A big part of it can be summed up in the luck analysis. It demonstrates how much success depends on choices and decisions, rather than circumstance and luck. Another part has to do with helping people ignore all the stuff that’s just noise.
What do you mean?
I mean it’s easy to spend a lot of energy on things that really don’t make a difference. You hear about this new trend or that new development, and you wonder if and how you should respond. Yes, you need to pay attention to how your world is changing. But it can also lead to confusion. There is great simplifying power in being able to say, “We need to start first with whatever problem we have.” It’s a decluttering mechanism. You don’t have to be distracted by the stuff that’s not going to determine whether or not you’re successful.
Jim Collins’s Plan for Growing Companies
Hedgehogs, Cannonballs, BHAGs, and Bullets
Jim Collins has spent a career probing the inner workings of great companies. Below, he boils 25 years of research into 12 questions that leaders must grapple with if they truly want to excel. Collins’s advice: Be systematic. Every month, have your leadership team discuss one of the following questions. Repeat the process annually for five years.
1. Do we want to build a great company, and are we willing to do what it takes?
It begins by making a choice, with a clear understanding of what that choice entails.
2. Do we have the right people on the bus and in the key seats?
You need to decide whom you do and don’t want to have with you. You should do that even before deciding exactly where you want to go.
3. What are the brutal facts?
You can’t make good decisions if you don’t confront the facts, especially the most troubling ones, those that could represent a serious threat to your survival. The key is to do it without losing faith.
4. What is our hedgehog: What can we be the best at, with an economic engine, and for which we have unbounded passion?
“The fox knows many things, but the hedgehog knows one big thing,” wrote Isaiah Berlin. Your hedgehog combines your passion and your special talents with what you can make money doing.
5. What is our 20-Mile March, and are we hitting it?
That is, what is the specific performance goal you’ve made a commitment to meeting year in and year out, in good times and bad, and how are you doing with it?
6. Where should we place our big bets, based on empirical validation?
You should devote major resources to a new initiative (fire a cannonball) only if you already know it’s likely to succeed.
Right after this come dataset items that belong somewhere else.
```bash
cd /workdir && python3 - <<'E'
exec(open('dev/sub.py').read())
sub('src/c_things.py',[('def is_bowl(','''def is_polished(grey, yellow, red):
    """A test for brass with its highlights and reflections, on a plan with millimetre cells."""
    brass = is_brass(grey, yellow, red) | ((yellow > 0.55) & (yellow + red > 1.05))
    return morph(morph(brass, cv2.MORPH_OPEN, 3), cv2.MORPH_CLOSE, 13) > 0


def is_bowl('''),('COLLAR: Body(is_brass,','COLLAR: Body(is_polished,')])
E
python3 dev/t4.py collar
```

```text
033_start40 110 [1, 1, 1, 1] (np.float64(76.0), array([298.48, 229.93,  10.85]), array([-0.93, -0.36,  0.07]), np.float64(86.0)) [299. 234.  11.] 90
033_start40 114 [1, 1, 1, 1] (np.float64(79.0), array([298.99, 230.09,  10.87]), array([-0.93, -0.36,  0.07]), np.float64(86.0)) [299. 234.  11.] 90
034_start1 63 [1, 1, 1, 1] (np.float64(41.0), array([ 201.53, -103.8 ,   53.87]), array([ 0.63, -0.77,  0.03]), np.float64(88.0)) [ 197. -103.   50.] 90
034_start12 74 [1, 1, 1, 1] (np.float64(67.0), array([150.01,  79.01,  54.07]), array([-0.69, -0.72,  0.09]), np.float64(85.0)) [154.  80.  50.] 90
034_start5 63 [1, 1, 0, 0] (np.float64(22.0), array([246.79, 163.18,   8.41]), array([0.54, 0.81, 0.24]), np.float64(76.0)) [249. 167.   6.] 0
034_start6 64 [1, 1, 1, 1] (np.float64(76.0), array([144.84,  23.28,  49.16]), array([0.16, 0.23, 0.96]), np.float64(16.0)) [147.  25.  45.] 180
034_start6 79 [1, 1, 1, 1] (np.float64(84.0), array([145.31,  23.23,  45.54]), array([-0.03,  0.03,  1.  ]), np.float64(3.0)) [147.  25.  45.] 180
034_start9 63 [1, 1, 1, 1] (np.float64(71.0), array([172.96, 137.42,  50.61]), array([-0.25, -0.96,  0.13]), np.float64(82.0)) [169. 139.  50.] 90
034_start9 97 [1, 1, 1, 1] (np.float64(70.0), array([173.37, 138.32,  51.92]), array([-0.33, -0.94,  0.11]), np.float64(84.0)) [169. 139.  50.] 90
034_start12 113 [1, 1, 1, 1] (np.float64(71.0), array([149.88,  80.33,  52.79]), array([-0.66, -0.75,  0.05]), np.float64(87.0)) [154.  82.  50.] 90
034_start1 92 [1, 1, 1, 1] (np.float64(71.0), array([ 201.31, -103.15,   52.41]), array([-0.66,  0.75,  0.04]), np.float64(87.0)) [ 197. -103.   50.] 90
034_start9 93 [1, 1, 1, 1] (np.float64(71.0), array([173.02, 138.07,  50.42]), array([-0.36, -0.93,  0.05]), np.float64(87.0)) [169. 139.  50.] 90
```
That means first conducting low-cost, low-risk tests on a range of possibilities (shooting bullets).
7. What are the core values and core purpose on which we want to build this enterprise for 100 years?
The challenge is not just to build a company that can endure, but to build one that is worthy of enduring.
8. What is our 15- to 25-year BHAG?
To build a great, enduring company, you need a Big Hairy Audacious Goal that is tangible, energizing, and highly focused and that people can understand immediately with little or no explanation.
9. What could kill us, and how can we protect our flanks?
Paranoia is productive when it helps you survive the inevitable bad surprises that will come along and avoid the disasters that they are capable of producing.
10. What should we stop doing, to increase our discipline and focus?
In creating a culture of discipline, it’s as important to determine what you should not be doing as it is to know what you should be doing.
11. How can we increase our return on luck?
All companies experience both good and bad luck. It’s what you do with your luck that counts. How can you get the most benefit from it either way, and how can you minimize any damage that a run of bad luck will cause?
12. Are we becoming a Level 5 leadership team and cultivating a Level 5 management culture?
The fifth, and highest, level of leadership builds enduring greatness through a paradoxical blend of personal humility and professional will. Are you providing it?